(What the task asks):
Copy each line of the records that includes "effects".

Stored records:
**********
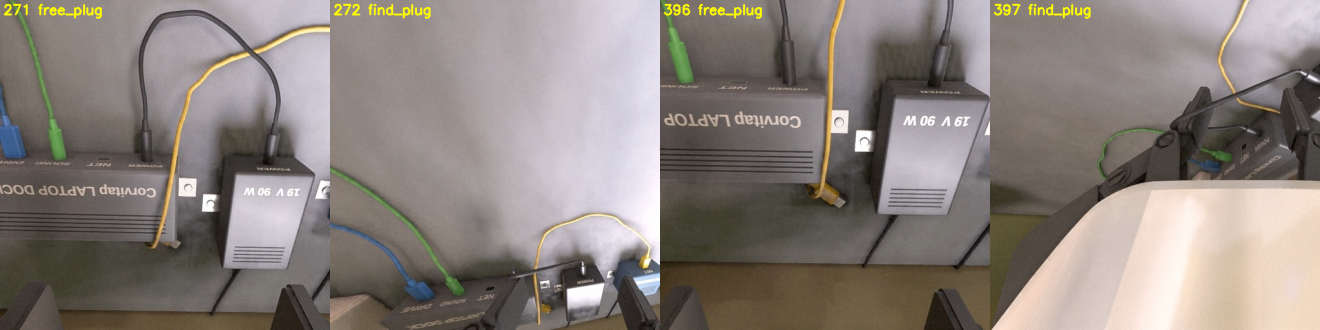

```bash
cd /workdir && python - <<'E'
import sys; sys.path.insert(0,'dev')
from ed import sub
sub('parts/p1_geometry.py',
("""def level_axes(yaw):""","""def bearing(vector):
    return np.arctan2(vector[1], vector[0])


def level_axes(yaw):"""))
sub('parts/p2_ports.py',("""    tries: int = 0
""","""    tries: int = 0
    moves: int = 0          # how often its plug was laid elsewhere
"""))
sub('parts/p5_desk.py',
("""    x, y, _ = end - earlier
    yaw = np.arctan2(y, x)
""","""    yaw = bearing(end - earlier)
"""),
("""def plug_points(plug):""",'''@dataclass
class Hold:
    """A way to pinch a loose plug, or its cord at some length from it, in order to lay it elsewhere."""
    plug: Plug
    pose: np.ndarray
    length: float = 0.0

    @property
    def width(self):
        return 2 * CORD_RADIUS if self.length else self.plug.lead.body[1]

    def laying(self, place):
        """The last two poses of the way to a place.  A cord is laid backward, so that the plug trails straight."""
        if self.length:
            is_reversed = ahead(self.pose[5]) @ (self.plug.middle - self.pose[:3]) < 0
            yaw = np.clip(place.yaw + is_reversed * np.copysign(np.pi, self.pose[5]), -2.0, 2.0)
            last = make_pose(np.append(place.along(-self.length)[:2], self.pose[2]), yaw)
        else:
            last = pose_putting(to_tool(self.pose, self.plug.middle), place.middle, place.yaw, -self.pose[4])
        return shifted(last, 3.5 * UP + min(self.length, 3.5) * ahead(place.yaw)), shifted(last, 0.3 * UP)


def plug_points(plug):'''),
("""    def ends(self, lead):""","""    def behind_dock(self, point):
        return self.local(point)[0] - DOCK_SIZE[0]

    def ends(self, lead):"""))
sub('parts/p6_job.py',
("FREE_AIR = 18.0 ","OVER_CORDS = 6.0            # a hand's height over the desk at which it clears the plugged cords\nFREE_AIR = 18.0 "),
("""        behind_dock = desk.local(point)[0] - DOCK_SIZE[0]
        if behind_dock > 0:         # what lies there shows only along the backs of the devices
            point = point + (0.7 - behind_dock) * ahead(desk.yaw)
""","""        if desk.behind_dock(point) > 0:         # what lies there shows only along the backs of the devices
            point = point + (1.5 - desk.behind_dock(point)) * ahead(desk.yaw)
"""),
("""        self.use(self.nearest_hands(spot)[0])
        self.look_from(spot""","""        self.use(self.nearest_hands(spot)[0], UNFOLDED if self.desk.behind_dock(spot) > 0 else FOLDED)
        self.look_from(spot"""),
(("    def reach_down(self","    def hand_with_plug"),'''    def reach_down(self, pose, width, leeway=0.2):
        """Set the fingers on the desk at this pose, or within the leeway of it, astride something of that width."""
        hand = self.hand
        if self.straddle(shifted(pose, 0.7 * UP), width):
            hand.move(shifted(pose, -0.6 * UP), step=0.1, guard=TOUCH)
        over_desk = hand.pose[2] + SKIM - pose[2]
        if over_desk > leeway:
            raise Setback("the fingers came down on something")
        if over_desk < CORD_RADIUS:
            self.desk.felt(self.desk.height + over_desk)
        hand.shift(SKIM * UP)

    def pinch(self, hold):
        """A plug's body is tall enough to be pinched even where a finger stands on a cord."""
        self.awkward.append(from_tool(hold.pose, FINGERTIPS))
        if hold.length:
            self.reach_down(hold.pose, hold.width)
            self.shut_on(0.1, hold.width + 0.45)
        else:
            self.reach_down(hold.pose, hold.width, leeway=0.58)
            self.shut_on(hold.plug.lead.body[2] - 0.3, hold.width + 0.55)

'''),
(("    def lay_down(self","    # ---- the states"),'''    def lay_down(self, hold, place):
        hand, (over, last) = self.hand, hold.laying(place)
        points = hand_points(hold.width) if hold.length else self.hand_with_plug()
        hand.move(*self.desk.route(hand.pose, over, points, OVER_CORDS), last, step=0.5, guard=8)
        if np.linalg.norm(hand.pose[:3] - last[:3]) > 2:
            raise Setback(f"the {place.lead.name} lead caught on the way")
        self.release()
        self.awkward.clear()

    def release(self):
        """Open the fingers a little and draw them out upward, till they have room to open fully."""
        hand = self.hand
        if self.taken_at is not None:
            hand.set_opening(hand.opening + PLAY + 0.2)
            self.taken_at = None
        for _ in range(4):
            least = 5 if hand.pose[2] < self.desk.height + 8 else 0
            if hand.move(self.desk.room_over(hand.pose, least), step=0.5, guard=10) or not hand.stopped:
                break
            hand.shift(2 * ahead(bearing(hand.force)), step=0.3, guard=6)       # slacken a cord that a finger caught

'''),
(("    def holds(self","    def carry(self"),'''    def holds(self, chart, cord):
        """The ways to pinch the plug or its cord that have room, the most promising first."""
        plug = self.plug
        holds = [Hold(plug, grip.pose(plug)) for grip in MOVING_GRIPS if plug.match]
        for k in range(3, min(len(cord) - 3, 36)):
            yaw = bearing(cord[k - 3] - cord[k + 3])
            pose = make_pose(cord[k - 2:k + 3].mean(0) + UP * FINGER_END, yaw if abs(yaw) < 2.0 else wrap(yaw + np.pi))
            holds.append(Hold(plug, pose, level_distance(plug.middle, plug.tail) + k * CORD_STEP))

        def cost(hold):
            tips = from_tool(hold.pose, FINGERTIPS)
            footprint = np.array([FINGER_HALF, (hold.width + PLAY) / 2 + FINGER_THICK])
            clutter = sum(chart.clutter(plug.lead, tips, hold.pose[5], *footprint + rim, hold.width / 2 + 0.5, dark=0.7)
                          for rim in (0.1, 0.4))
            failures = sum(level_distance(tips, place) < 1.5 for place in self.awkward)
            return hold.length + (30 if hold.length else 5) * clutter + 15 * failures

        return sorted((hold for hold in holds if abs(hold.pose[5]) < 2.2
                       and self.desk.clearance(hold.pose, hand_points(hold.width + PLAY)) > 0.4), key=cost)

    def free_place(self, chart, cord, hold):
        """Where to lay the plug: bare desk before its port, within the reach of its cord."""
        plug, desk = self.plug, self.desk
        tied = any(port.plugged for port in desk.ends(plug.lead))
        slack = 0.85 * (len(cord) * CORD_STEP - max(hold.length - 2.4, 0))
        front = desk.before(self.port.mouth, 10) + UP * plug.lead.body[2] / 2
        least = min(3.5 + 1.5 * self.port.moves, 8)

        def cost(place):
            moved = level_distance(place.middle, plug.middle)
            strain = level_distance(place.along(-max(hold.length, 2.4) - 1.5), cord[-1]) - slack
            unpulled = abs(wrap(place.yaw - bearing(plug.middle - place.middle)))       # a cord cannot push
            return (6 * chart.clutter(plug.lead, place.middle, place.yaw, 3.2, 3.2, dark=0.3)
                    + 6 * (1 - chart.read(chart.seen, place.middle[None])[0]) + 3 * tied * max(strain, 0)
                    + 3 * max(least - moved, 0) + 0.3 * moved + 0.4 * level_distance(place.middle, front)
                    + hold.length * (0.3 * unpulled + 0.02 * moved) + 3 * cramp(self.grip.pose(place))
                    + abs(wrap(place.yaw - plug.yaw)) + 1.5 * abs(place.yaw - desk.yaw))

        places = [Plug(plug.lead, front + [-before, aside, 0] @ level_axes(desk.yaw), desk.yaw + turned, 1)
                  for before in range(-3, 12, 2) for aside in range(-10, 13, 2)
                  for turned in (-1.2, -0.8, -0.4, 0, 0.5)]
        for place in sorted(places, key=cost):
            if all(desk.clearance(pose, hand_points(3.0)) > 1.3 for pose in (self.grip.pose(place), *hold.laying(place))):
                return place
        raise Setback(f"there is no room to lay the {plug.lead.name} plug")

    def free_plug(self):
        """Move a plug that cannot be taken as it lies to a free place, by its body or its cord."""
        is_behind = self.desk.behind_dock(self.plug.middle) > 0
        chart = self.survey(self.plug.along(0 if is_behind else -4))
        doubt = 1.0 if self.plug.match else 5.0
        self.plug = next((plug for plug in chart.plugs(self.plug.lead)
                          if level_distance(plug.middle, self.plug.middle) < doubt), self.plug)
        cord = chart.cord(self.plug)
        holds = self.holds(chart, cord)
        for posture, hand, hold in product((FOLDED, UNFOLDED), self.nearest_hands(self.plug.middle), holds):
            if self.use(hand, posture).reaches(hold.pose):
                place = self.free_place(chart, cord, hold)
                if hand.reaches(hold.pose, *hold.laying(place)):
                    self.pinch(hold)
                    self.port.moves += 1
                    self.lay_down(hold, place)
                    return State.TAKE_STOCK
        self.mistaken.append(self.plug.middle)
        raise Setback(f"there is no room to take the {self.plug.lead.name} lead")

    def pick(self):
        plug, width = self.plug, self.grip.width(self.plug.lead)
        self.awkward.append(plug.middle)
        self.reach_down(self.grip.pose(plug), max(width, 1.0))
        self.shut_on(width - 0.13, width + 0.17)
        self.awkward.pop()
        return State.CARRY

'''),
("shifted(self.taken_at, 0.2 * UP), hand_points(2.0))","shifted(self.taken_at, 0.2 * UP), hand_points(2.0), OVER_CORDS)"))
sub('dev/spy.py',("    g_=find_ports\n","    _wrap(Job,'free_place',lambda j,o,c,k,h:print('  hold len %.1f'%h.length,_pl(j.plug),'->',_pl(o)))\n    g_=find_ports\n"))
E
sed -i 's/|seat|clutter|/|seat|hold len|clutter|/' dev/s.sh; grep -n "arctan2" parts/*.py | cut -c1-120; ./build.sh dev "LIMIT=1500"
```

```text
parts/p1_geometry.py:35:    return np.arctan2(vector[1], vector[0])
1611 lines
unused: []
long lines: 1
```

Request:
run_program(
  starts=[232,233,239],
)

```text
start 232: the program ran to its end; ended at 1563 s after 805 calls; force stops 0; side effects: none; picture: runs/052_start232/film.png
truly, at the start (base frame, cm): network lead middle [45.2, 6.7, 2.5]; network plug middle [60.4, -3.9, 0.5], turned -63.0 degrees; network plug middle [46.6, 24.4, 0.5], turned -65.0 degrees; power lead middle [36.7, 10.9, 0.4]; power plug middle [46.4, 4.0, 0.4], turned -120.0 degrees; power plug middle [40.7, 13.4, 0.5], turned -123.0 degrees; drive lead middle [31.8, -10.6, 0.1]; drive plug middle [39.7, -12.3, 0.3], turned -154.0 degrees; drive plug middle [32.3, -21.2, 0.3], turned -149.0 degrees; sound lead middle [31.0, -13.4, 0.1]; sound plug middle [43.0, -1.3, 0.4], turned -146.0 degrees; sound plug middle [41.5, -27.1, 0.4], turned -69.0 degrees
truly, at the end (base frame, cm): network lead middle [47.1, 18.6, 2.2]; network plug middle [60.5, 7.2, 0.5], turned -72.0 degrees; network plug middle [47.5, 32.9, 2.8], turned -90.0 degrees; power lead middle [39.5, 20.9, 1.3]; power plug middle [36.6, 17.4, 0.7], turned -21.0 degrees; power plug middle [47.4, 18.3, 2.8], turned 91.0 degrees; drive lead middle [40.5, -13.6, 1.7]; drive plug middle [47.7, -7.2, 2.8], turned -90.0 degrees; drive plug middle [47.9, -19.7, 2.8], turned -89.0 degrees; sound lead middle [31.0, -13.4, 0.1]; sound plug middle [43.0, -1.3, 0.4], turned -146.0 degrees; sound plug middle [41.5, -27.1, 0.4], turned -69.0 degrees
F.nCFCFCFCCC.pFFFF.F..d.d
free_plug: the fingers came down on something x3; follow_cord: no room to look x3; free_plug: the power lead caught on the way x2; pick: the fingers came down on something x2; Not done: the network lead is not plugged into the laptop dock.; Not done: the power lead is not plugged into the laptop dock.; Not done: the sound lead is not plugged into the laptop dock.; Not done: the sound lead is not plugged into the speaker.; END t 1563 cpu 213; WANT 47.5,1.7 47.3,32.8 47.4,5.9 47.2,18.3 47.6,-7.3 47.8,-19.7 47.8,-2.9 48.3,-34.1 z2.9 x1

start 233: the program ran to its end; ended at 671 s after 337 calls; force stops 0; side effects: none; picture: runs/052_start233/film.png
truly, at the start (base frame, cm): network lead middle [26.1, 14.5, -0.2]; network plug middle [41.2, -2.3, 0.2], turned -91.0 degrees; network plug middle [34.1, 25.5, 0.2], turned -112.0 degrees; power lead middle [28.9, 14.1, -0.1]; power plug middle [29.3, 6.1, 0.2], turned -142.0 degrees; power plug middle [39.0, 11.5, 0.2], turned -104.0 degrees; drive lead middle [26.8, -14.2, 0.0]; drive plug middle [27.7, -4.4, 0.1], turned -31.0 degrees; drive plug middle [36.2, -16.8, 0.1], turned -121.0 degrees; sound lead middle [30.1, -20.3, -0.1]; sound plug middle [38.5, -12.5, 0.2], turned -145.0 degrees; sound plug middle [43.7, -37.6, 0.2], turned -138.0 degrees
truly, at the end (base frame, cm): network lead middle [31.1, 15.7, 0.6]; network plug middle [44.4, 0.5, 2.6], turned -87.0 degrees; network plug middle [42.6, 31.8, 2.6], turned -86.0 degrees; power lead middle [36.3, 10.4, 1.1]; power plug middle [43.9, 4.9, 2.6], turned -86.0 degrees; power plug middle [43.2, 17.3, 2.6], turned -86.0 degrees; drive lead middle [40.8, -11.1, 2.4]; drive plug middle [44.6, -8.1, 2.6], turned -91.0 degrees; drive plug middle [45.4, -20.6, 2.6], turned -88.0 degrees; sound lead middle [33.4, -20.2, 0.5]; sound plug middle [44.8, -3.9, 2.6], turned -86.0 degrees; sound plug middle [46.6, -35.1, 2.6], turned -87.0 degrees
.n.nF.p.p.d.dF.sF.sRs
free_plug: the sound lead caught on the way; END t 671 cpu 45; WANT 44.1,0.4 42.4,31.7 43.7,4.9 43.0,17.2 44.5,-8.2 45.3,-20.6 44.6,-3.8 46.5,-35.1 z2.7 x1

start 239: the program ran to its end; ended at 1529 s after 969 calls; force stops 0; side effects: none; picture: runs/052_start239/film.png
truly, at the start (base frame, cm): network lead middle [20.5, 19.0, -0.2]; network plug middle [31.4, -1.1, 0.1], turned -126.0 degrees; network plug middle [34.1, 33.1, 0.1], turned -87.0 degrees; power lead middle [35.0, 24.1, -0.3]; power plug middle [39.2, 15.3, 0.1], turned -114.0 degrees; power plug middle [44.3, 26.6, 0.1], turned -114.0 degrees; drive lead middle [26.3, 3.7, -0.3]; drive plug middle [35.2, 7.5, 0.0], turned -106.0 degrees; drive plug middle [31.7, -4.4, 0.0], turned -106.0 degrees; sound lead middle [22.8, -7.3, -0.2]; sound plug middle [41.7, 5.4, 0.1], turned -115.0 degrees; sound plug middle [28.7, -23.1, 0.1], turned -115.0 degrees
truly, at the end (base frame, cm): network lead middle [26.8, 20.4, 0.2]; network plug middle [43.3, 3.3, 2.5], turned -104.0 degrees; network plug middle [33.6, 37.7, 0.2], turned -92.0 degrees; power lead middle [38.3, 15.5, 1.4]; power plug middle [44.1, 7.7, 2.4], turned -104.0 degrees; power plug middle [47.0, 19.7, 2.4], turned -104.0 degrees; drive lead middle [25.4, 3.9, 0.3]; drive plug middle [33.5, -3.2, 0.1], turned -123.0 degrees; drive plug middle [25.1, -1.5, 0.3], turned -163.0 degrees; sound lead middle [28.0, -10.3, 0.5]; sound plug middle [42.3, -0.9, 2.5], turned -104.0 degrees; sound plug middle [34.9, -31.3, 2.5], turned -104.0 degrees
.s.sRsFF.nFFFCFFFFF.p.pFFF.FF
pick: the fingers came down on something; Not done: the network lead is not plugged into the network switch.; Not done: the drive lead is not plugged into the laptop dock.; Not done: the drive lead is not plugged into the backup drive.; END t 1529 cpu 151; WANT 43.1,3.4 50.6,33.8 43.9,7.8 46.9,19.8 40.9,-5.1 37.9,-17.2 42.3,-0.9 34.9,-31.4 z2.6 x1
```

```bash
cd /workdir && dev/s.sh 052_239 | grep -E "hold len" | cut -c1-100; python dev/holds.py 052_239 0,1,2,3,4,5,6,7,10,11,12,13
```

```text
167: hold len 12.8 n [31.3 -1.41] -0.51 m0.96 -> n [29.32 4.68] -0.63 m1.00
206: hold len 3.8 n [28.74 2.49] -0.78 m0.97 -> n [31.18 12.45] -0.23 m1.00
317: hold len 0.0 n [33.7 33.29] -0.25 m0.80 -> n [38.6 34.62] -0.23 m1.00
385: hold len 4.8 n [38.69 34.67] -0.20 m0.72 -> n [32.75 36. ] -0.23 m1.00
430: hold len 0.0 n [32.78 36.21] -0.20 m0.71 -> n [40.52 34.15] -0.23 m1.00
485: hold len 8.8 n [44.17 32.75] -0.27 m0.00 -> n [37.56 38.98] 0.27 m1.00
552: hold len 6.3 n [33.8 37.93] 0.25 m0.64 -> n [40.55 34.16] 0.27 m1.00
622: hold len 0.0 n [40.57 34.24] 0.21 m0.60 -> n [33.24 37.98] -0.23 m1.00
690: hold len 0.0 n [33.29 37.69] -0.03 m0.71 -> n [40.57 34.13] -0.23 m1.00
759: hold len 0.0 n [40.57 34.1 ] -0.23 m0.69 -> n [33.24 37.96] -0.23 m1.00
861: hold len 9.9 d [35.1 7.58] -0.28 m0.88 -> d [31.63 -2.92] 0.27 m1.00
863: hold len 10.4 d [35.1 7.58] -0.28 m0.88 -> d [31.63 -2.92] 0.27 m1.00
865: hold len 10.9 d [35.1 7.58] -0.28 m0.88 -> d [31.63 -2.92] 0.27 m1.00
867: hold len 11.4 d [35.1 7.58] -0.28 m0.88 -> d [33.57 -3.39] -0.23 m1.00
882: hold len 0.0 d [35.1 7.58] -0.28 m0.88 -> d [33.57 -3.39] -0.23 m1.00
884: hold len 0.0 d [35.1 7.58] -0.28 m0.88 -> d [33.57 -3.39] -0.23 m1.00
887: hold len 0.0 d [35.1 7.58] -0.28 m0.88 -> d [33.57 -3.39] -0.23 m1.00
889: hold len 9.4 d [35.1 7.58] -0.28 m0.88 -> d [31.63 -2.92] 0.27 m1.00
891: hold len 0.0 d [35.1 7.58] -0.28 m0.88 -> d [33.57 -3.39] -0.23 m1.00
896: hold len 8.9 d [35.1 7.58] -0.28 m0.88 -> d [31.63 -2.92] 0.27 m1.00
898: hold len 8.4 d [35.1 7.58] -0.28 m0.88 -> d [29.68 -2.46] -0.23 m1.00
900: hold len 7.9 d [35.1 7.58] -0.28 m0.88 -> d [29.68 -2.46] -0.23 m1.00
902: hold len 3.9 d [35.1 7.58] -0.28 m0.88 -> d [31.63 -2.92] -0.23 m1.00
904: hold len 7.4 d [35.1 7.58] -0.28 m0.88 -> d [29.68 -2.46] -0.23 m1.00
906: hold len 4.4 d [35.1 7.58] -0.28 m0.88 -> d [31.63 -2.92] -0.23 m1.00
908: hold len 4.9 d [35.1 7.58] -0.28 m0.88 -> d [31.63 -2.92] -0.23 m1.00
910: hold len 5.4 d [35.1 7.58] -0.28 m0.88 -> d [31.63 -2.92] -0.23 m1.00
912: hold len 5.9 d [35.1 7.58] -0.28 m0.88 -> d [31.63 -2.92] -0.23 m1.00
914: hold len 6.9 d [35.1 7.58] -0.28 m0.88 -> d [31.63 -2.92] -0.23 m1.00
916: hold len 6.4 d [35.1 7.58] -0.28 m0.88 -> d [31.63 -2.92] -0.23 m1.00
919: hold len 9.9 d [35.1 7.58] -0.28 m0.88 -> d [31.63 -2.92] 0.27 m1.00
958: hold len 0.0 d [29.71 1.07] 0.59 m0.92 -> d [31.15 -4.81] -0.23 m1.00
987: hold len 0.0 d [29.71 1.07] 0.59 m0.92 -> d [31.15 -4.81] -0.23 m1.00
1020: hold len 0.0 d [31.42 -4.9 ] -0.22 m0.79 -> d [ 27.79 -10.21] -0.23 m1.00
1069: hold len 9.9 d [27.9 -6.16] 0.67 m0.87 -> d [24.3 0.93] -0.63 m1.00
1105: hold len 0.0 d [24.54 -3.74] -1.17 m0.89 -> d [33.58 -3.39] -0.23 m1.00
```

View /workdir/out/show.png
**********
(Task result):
start 232: the program ran to its end; ended at 1563 s after 805 calls; force stops 0; side effects: none; picture: runs/052_start232/film.png
start 233: the program ran to its end; ended at 671 s after 337 calls; force stops 0; side effects: none; picture: runs/052_start233/film.png
start 239: the program ran to its end; ended at 1529 s after 969 calls; force stops 0; side effects: none; picture: runs/052_start239/film.png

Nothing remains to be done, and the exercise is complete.